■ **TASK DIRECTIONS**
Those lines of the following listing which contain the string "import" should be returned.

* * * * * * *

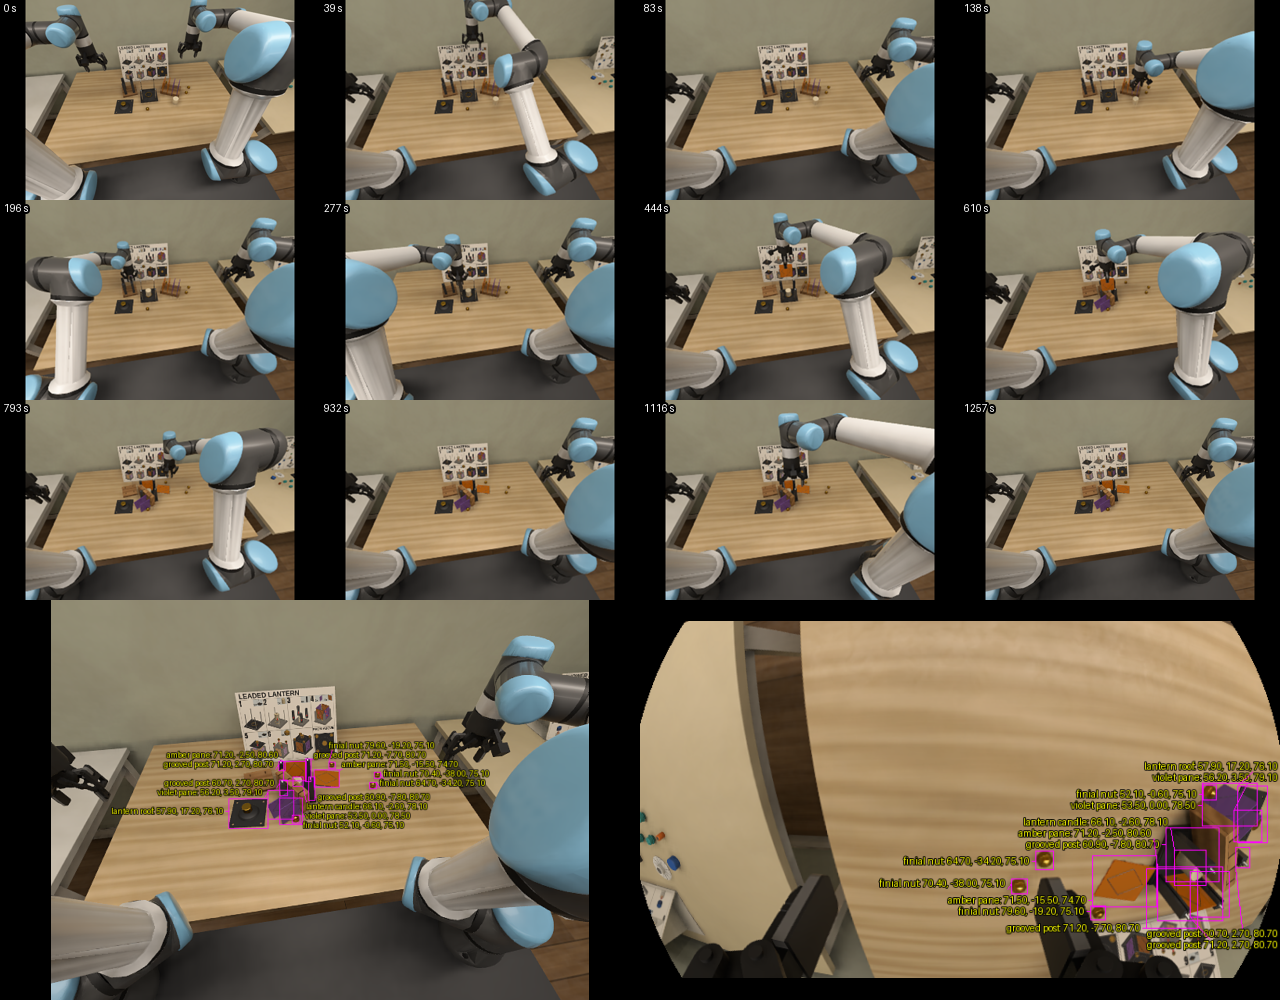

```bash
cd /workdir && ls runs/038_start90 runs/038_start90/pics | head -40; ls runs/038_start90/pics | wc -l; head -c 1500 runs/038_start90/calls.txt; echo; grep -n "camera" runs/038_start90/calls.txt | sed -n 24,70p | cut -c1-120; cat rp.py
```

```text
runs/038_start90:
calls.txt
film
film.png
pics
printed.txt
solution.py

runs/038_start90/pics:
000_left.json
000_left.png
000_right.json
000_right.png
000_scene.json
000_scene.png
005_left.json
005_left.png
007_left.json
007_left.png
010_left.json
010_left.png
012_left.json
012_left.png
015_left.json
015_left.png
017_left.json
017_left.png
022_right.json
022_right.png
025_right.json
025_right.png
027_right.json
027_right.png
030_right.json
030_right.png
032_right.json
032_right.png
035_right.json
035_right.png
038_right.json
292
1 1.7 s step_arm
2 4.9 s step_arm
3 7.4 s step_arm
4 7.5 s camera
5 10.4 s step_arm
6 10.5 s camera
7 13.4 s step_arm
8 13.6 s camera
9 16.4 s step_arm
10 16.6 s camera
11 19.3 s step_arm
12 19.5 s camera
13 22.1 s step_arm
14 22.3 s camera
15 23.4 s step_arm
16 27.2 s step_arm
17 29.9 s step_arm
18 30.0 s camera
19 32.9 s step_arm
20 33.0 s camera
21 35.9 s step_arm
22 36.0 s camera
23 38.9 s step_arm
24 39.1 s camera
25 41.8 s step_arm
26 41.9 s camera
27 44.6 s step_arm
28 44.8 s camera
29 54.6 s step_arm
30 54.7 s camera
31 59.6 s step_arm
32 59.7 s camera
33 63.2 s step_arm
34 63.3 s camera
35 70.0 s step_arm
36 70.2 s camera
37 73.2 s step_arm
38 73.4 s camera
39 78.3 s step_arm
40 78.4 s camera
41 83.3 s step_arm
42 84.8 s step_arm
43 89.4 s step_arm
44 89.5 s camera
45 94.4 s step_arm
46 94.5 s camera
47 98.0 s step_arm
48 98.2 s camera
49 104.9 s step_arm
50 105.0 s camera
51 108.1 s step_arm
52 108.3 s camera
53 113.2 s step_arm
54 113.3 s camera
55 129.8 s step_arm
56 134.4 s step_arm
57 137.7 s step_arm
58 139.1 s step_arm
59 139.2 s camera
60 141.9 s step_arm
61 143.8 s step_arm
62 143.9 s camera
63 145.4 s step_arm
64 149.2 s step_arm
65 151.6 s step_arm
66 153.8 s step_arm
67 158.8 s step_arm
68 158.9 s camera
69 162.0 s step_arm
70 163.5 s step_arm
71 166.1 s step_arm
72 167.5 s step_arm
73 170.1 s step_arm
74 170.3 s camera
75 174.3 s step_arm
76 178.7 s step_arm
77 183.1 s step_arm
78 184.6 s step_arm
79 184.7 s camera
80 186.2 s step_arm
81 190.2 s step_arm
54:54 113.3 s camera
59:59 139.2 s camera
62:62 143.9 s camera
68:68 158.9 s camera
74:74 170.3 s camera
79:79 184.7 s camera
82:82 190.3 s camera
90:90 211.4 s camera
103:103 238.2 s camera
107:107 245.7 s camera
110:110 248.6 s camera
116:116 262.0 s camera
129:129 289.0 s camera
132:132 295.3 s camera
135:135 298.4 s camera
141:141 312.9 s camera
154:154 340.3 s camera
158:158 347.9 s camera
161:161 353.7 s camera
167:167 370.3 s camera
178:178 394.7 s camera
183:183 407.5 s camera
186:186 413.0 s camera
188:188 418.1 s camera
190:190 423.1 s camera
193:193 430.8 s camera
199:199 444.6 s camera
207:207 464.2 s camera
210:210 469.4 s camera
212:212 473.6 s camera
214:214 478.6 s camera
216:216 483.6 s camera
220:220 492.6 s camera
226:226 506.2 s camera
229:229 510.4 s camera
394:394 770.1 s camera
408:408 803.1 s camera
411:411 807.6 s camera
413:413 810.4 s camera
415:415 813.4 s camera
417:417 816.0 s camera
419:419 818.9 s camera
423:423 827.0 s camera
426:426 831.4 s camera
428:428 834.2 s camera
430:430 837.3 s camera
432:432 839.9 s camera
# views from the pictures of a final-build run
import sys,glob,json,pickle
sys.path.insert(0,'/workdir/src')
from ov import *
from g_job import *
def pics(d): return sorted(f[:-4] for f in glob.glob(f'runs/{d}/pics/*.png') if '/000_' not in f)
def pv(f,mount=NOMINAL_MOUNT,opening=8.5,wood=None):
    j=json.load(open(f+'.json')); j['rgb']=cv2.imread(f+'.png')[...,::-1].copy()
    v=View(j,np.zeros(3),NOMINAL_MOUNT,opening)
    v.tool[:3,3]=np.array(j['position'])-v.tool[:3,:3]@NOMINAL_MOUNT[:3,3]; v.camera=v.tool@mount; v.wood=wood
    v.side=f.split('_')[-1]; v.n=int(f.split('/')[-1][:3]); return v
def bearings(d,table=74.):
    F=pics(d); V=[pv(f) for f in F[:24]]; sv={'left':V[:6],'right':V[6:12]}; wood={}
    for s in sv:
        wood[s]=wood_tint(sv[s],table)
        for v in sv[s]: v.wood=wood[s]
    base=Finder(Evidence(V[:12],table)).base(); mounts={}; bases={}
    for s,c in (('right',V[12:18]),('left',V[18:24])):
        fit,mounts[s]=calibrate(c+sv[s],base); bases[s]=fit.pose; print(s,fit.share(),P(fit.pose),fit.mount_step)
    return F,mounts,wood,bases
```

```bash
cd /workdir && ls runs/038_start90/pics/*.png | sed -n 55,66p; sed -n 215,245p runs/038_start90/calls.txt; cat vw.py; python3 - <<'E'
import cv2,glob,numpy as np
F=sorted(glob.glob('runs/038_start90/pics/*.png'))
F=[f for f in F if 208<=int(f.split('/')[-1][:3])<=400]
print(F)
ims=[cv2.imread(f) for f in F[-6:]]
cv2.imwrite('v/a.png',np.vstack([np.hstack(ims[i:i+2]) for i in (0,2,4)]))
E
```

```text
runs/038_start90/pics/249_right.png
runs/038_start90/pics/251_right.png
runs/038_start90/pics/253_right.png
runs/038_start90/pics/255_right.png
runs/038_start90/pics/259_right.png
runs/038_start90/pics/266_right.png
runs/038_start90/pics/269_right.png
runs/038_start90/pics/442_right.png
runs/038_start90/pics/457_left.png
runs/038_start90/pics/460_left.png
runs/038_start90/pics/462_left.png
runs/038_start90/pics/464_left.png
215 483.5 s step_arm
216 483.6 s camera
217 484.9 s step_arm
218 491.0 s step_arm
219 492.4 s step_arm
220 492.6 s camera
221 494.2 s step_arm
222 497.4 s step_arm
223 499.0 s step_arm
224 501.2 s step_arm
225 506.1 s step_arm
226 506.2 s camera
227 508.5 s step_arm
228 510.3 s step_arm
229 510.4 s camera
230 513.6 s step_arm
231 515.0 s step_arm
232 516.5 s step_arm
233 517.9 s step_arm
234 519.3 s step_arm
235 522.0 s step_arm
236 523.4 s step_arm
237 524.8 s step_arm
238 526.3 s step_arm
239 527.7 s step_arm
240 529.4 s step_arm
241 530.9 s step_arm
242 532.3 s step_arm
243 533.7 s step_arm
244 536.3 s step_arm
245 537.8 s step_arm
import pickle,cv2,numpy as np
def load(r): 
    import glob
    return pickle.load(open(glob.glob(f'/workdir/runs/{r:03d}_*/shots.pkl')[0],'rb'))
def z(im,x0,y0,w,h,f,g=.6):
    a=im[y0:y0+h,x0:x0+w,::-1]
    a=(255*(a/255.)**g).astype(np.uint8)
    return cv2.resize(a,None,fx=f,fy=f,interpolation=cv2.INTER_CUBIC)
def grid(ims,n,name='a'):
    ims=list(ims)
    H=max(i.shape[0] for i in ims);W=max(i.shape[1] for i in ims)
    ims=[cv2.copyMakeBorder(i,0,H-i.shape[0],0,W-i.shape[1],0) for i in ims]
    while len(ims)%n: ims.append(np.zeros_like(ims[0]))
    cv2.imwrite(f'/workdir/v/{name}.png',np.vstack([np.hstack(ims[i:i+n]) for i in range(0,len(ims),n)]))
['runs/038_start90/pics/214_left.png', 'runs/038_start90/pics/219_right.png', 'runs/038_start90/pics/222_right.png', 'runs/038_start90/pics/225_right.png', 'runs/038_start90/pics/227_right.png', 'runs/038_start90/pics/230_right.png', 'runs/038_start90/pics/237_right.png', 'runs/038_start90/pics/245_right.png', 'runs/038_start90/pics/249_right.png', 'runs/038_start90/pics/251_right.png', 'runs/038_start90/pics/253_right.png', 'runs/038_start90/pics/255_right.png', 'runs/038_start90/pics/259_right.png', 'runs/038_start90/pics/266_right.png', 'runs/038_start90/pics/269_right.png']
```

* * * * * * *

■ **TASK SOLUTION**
import sys,glob,json,pickle
from ov import *
from g_job import *
import cv2,glob,numpy as np
import pickle,cv2,numpy as np
    import glob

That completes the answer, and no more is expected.